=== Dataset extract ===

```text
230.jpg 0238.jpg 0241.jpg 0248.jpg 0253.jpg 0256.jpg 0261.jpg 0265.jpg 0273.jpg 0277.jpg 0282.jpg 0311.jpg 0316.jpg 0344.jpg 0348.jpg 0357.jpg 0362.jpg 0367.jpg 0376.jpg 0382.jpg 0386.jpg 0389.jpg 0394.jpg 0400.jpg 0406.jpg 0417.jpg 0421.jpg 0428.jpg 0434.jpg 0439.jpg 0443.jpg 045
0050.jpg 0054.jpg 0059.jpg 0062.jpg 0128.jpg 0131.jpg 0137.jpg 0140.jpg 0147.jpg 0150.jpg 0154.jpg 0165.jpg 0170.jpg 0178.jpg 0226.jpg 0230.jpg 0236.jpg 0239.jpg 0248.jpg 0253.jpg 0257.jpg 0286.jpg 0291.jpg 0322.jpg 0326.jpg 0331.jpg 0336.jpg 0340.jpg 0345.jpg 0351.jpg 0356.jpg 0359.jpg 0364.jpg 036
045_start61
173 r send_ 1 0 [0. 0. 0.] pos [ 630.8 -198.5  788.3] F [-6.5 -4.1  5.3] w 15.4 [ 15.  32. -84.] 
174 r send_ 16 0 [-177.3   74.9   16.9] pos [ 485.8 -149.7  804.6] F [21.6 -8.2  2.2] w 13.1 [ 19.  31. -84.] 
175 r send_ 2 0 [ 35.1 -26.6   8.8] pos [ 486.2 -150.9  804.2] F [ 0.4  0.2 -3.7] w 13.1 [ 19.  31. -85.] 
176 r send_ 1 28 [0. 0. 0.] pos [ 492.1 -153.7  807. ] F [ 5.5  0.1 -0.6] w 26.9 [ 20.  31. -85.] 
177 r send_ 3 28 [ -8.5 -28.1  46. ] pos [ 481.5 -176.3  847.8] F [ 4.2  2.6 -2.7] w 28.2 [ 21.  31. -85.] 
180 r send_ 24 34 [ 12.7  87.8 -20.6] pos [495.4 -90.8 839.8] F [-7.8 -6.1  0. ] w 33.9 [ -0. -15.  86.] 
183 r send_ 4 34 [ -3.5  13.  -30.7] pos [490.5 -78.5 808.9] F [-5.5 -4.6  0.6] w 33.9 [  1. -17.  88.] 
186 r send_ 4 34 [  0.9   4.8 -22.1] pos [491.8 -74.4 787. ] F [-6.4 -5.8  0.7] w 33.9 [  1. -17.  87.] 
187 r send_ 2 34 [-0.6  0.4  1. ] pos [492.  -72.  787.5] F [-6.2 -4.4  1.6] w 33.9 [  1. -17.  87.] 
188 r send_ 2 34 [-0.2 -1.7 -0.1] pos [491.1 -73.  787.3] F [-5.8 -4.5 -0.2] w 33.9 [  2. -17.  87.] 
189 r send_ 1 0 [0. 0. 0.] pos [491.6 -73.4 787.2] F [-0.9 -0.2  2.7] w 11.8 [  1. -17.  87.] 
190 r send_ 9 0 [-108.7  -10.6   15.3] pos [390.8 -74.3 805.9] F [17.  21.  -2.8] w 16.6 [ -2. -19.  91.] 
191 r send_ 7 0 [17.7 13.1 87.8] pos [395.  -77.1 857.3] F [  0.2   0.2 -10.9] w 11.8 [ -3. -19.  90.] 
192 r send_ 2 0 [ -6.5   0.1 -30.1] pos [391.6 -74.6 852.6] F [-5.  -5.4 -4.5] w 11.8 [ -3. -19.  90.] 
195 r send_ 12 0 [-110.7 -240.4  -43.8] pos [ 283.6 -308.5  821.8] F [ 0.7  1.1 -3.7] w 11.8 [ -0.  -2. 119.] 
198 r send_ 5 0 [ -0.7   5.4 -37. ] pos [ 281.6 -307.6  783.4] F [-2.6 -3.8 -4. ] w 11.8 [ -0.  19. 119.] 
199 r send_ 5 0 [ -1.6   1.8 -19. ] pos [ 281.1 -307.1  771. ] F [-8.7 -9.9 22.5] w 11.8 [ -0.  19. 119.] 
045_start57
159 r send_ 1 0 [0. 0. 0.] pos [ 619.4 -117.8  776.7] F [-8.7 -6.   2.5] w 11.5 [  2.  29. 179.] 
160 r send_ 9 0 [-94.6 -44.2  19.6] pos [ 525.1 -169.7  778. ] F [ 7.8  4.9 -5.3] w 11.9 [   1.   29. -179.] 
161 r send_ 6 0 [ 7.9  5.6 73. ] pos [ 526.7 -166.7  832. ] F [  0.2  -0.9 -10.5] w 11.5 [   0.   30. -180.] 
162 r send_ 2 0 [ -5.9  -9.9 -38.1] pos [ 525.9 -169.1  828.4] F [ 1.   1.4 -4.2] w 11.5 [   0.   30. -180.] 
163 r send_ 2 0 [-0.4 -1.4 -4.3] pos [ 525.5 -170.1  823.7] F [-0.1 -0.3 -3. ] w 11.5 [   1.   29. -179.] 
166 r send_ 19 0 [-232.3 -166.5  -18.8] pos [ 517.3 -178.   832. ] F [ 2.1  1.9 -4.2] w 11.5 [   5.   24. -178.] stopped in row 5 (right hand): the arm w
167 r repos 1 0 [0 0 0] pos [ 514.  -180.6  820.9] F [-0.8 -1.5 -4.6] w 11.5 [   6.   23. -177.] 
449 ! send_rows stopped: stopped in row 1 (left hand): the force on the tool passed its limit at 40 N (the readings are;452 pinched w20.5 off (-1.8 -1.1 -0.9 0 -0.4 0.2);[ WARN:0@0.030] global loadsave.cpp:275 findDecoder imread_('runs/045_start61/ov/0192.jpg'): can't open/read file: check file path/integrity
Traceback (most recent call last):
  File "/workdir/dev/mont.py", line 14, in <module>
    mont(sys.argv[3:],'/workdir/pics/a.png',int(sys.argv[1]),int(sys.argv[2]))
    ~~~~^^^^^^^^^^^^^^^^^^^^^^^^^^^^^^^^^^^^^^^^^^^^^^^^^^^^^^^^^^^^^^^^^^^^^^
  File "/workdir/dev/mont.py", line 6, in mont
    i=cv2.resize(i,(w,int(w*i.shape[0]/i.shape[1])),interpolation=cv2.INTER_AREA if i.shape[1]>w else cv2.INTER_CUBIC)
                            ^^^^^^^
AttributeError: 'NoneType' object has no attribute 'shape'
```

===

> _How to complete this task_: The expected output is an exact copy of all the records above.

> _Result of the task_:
```text
230.jpg 0238.jpg 0241.jpg 0248.jpg 0253.jpg 0256.jpg 0261.jpg 0265.jpg 0273.jpg 0277.jpg 0282.jpg 0311.jpg 0316.jpg 0344.jpg 0348.jpg 0357.jpg 0362.jpg 0367.jpg 0376.jpg 0382.jpg 0386.jpg 0389.jpg 0394.jpg 0400.jpg 0406.jpg 0417.jpg 0421.jpg 0428.jpg 0434.jpg 0439.jpg 0443.jpg 045
0050.jpg 0054.jpg 0059.jpg 0062.jpg 0128.jpg 0131.jpg 0137.jpg 0140.jpg 0147.jpg 0150.jpg 0154.jpg 0165.jpg 0170.jpg 0178.jpg 0226.jpg 0230.jpg 0236.jpg 0239.jpg 0248.jpg 0253.jpg 0257.jpg 0286.jpg 0291.jpg 0322.jpg 0326.jpg 0331.jpg 0336.jpg 0340.jpg 0345.jpg 0351.jpg 0356.jpg 0359.jpg 0364.jpg 036
045_start61
173 r send_ 1 0 [0. 0. 0.] pos [ 630.8 -198.5  788.3] F [-6.5 -4.1  5.3] w 15.4 [ 15.  32. -84.] 
174 r send_ 16 0 [-177.3   74.9   16.9] pos [ 485.8 -149.7  804.6] F [21.6 -8.2  2.2] w 13.1 [ 19.  31. -84.] 
175 r send_ 2 0 [ 35.1 -26.6   8.8] pos [ 486.2 -150.9  804.2] F [ 0.4  0.2 -3.7] w 13.1 [ 19.  31. -85.] 
176 r send_ 1 28 [0. 0. 0.] pos [ 492.1 -153.7  807. ] F [ 5.5  0.1 -0.6] w 26.9 [ 20.  31. -85.] 
177 r send_ 3 28 [ -8.5 -28.1  46. ] pos [ 481.5 -176.3  847.8] F [ 4.2  2.6 -2.7] w 28.2 [ 21.  31. -85.] 
180 r send_ 24 34 [ 12.7  87.8 -20.6] pos [495.4 -90.8 839.8] F [-7.8 -6.1  0. ] w 33.9 [ -0. -15.  86.] 
183 r send_ 4 34 [ -3.5  13.  -30.7] pos [490.5 -78.5 808.9] F [-5.5 -4.6  0.6] w 33.9 [  1. -17.  88.] 
186 r send_ 4 34 [  0.9   4.8 -22.1] pos [491.8 -74.4 787. ] F [-6.4 -5.8  0.7] w 33.9 [  1. -17.  87.] 
187 r send_ 2 34 [-0.6  0.4  1. ] pos [492.  -72.  787.5] F [-6.2 -4.4  1.6] w 33.9 [  1. -17.  87.] 
188 r send_ 2 34 [-0.2 -1.7 -0.1] pos [491.1 -73.  787.3] F [-5.8 -4.5 -0.2] w 33.9 [  2. -17.  87.] 
189 r send_ 1 0 [0. 0. 0.] pos [491.6 -73.4 787.2] F [-0.9 -0.2  2.7] w 11.8 [  1. -17.  87.] 
190 r send_ 9 0 [-108.7  -10.6   15.3] pos [390.8 -74.3 805.9] F [17.  21.  -2.8] w 16.6 [ -2. -19.  91.] 
191 r send_ 7 0 [17.7 13.1 87.8] pos [395.  -77.1 857.3] F [  0.2   0.2 -10.9] w 11.8 [ -3. -19.  90.] 
192 r send_ 2 0 [ -6.5   0.1 -30.1] pos [391.6 -74.6 852.6] F [-5.  -5.4 -4.5] w 11.8 [ -3. -19.  90.] 
195 r send_ 12 0 [-110.7 -240.4  -43.8] pos [ 283.6 -308.5  821.8] F [ 0.7  1.1 -3.7] w 11.8 [ -0.  -2. 119.] 
198 r send_ 5 0 [ -0.7   5.4 -37. ] pos [ 281.6 -307.6  783.4] F [-2.6 -3.8 -4. ] w 11.8 [ -0.  19. 119.] 
199 r send_ 5 0 [ -1.6   1.8 -19. ] pos [ 281.1 -307.1  771. ] F [-8.7 -9.9 22.5] w 11.8 [ -0.  19. 119.] 
045_start57
159 r send_ 1 0 [0. 0. 0.] pos [ 619.4 -117.8  776.7] F [-8.7 -6.   2.5] w 11.5 [  2.  29. 179.] 
160 r send_ 9 0 [-94.6 -44.2  19.6] pos [ 525.1 -169.7  778. ] F [ 7.8  4.9 -5.3] w 11.9 [   1.   29. -179.] 
161 r send_ 6 0 [ 7.9  5.6 73. ] pos [ 526.7 -166.7  832. ] F [  0.2  -0.9 -10.5] w 11.5 [   0.   30. -180.] 
162 r send_ 2 0 [ -5.9  -9.9 -38.1] pos [ 525.9 -169.1  828.4] F [ 1.   1.4 -4.2] w 11.5 [   0.   30. -180.] 
163 r send_ 2 0 [-0.4 -1.4 -4.3] pos [ 525.5 -170.1  823.7] F [-0.1 -0.3 -3. ] w 11.5 [   1.   29. -179.] 
166 r send_ 19 0 [-232.3 -166.5  -18.8] pos [ 517.3 -178.   832. ] F [ 2.1  1.9 -4.2] w 11.5 [   5.   24. -178.] stopped in row 5 (right hand): the arm w
167 r repos 1 0 [0 0 0] pos [ 514.  -180.6  820.9] F [-0.8 -1.5 -4.6] w 11.5 [   6.   23. -177.] 
449 ! send_rows stopped: stopped in row 1 (left hand): the force on the tool passed its limit at 40 N (the readings are;452 pinched w20.5 off (-1.8 -1.1 -0.9 0 -0.4 0.2);[ WARN:0@0.030] global loadsave.cpp:275 findDecoder imread_('runs/045_start61/ov/0192.jpg'): can't open/read file: check file path/integrity
Traceback (most recent call last):
  File "/workdir/dev/mont.py", line 14, in <module>
    mont(sys.argv[3:],'/workdir/pics/a.png',int(sys.argv[1]),int(sys.argv[2]))
    ~~~~^^^^^^^^^^^^^^^^^^^^^^^^^^^^^^^^^^^^^^^^^^^^^^^^^^^^^^^^^^^^^^^^^^^^^^
  File "/workdir/dev/mont.py", line 6, in mont
    i=cv2.resize(i,(w,int(w*i.shape[0]/i.shape[1])),interpolation=cv2.INTER_AREA if i.shape[1]>w else cv2.INTER_CUBIC)
                            ^^^^^^^
AttributeError: 'NoneType' object has no attribute 'shape'
```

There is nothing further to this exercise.